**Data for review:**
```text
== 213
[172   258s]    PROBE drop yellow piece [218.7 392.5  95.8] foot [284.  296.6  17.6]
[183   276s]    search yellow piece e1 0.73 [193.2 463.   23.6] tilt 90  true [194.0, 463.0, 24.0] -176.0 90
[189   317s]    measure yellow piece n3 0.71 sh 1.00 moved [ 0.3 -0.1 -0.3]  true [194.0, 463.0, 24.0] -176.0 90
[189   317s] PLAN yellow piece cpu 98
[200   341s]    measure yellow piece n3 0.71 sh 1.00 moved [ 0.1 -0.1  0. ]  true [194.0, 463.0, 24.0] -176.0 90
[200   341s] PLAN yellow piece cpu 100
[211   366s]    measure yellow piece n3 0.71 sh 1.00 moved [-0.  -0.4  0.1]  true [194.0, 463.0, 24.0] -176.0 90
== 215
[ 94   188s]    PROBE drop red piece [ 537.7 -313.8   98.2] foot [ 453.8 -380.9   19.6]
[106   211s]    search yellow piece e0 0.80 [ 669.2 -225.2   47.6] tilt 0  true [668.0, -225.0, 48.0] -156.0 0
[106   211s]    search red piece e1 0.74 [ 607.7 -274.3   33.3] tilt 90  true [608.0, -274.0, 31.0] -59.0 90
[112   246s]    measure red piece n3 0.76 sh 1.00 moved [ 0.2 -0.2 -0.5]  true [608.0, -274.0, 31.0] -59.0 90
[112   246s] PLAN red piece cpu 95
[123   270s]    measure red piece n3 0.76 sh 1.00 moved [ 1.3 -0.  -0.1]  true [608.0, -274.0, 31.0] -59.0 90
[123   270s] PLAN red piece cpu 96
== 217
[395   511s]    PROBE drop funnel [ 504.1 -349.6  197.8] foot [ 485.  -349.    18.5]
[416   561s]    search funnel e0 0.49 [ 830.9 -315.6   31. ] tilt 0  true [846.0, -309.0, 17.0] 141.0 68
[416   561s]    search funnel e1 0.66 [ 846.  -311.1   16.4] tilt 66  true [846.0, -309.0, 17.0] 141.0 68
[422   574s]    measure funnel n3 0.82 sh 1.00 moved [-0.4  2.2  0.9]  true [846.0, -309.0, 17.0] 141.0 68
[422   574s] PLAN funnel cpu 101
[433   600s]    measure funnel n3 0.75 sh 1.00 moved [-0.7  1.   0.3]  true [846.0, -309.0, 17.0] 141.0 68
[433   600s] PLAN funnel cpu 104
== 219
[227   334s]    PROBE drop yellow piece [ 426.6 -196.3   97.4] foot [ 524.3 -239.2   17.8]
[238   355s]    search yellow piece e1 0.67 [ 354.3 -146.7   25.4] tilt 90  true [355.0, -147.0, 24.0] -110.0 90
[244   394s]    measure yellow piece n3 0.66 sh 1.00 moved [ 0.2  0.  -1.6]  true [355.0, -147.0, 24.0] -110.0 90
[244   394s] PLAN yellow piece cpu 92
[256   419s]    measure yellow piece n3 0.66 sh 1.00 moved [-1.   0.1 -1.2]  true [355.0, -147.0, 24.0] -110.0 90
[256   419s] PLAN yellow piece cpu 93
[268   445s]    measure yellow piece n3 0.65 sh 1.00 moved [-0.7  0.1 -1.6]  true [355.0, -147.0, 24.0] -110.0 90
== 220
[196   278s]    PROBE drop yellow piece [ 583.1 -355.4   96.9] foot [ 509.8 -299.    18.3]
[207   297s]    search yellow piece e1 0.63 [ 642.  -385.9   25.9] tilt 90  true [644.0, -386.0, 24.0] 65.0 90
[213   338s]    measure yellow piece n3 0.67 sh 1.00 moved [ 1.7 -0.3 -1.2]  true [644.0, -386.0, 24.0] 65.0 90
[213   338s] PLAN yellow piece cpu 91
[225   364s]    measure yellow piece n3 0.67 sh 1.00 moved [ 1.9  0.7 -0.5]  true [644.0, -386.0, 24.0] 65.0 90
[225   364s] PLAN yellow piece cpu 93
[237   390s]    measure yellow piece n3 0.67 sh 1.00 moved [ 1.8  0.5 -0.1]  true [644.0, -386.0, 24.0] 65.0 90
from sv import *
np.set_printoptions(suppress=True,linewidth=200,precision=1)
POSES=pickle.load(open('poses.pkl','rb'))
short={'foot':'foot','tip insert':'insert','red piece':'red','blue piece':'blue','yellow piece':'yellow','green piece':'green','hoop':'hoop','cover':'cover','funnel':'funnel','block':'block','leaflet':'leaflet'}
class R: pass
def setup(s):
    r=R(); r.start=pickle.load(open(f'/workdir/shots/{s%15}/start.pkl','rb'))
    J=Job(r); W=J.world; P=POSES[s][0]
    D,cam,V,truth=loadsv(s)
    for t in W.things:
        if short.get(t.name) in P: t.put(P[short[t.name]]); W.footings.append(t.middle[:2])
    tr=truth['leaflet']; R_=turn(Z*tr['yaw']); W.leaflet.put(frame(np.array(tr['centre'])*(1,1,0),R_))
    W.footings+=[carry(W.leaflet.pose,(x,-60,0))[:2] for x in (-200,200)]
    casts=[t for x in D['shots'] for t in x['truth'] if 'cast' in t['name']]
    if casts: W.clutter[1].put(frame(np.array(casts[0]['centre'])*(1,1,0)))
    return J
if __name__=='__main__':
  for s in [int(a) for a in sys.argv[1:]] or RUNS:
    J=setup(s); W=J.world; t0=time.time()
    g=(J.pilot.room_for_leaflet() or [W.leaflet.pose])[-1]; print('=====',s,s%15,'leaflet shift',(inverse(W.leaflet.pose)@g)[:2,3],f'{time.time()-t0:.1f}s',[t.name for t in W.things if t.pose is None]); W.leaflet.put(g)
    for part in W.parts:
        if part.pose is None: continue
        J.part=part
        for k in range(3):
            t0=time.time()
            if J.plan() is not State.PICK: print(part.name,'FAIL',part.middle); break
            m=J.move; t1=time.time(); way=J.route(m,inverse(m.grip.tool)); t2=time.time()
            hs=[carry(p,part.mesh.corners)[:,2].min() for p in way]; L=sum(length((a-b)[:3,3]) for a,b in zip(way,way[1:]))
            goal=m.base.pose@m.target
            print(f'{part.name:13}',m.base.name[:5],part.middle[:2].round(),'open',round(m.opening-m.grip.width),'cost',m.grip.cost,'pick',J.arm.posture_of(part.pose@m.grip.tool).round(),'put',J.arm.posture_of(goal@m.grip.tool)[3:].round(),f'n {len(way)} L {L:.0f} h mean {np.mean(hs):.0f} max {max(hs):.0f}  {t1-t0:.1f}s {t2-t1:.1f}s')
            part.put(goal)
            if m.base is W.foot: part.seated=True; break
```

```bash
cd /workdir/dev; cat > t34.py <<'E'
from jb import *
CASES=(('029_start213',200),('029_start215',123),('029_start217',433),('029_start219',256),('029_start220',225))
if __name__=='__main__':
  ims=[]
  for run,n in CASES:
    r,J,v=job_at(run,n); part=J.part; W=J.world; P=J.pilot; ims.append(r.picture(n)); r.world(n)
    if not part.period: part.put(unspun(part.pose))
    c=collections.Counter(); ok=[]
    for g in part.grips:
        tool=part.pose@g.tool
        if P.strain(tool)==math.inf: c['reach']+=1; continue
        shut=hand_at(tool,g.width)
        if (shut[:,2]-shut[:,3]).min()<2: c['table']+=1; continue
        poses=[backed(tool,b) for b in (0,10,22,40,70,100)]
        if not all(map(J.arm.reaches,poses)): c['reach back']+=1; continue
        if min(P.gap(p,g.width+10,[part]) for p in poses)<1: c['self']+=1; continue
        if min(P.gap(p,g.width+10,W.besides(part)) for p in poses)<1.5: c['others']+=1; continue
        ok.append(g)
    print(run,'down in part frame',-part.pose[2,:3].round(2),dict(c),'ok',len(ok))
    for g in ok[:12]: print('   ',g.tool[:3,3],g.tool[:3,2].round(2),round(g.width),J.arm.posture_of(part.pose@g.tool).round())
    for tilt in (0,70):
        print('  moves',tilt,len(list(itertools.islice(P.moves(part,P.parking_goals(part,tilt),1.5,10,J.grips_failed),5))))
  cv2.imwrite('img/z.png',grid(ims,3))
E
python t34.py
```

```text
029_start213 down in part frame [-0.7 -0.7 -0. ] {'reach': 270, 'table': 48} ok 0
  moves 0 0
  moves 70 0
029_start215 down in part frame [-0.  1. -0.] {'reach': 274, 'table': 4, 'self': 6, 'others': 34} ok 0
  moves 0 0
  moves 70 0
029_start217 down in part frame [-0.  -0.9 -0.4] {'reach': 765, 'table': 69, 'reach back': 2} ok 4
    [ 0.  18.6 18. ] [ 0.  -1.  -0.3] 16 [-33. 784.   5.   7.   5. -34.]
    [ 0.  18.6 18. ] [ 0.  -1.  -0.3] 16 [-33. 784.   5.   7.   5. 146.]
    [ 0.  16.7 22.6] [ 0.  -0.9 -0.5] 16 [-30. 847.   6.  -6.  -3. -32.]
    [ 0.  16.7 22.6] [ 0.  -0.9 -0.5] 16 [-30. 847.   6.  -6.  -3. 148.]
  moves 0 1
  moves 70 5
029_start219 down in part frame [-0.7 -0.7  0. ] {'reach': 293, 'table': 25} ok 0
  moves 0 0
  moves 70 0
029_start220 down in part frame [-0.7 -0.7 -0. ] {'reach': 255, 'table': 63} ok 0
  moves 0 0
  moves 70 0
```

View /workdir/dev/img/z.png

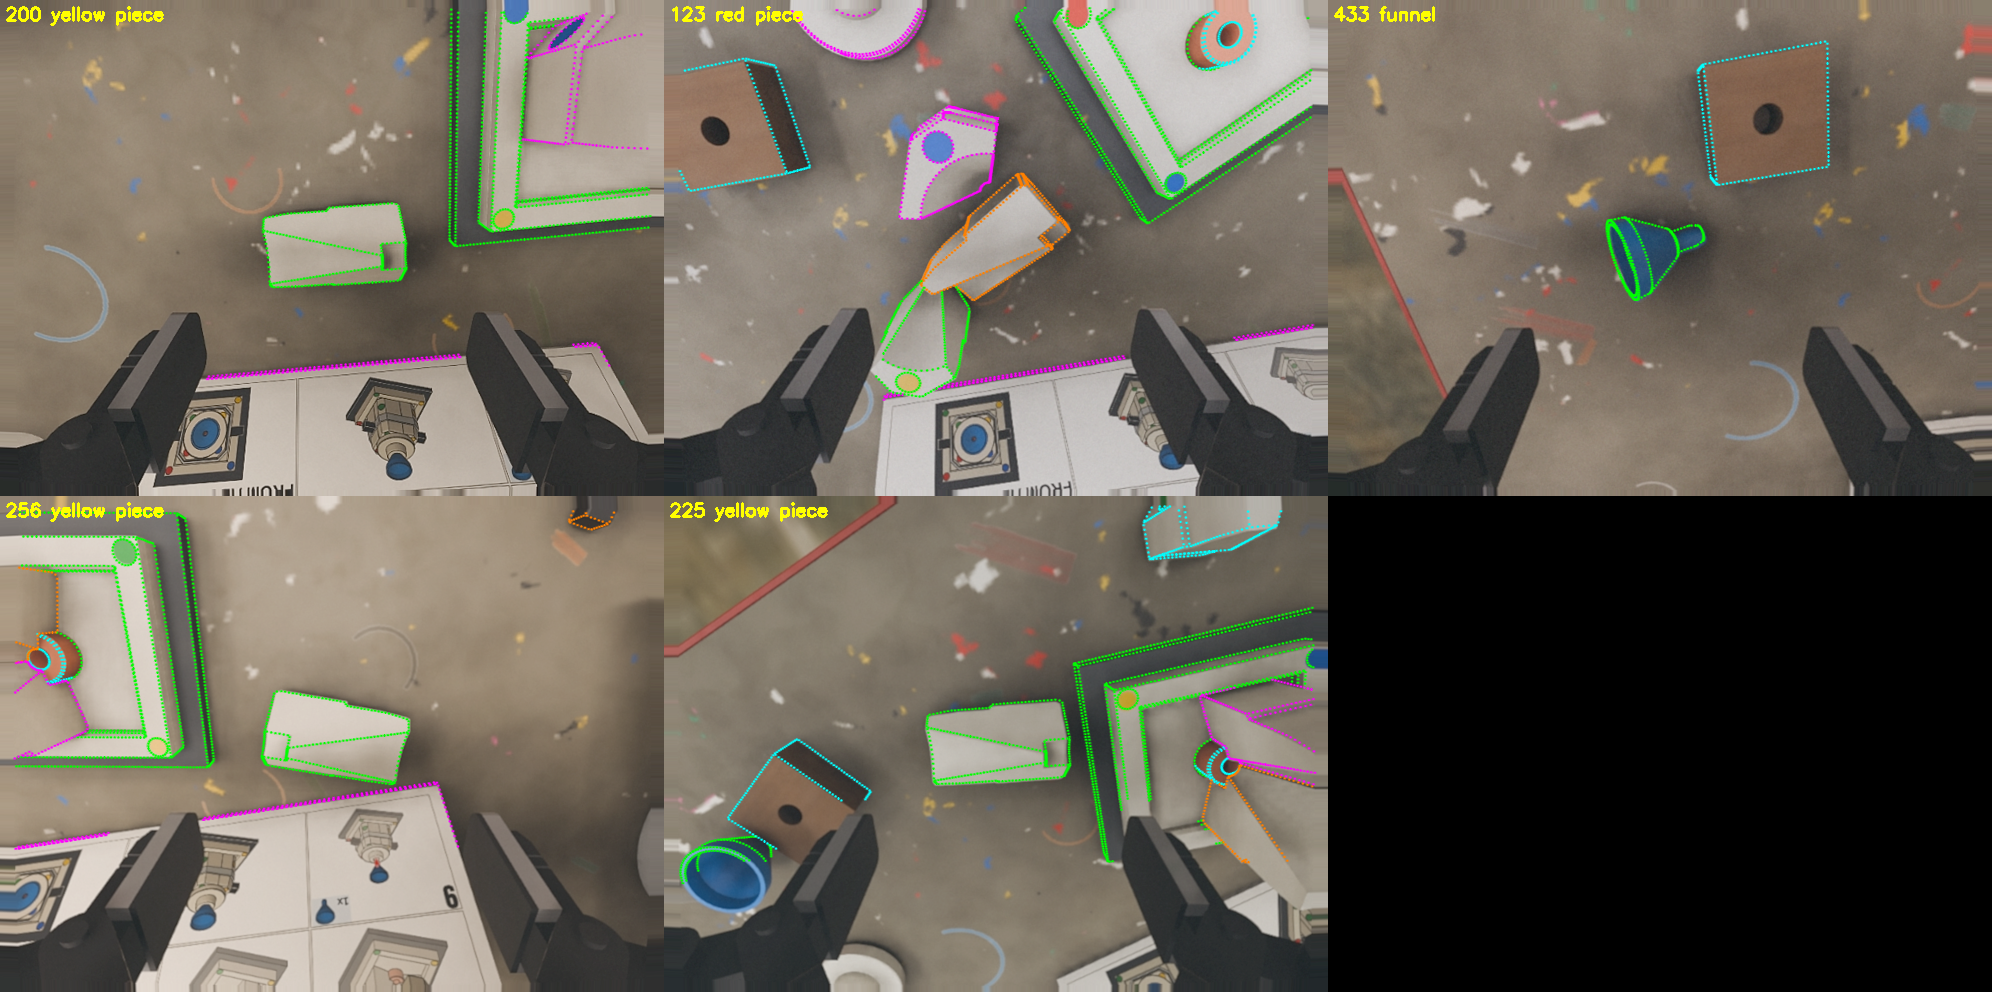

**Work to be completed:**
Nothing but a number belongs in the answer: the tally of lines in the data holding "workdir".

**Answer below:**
3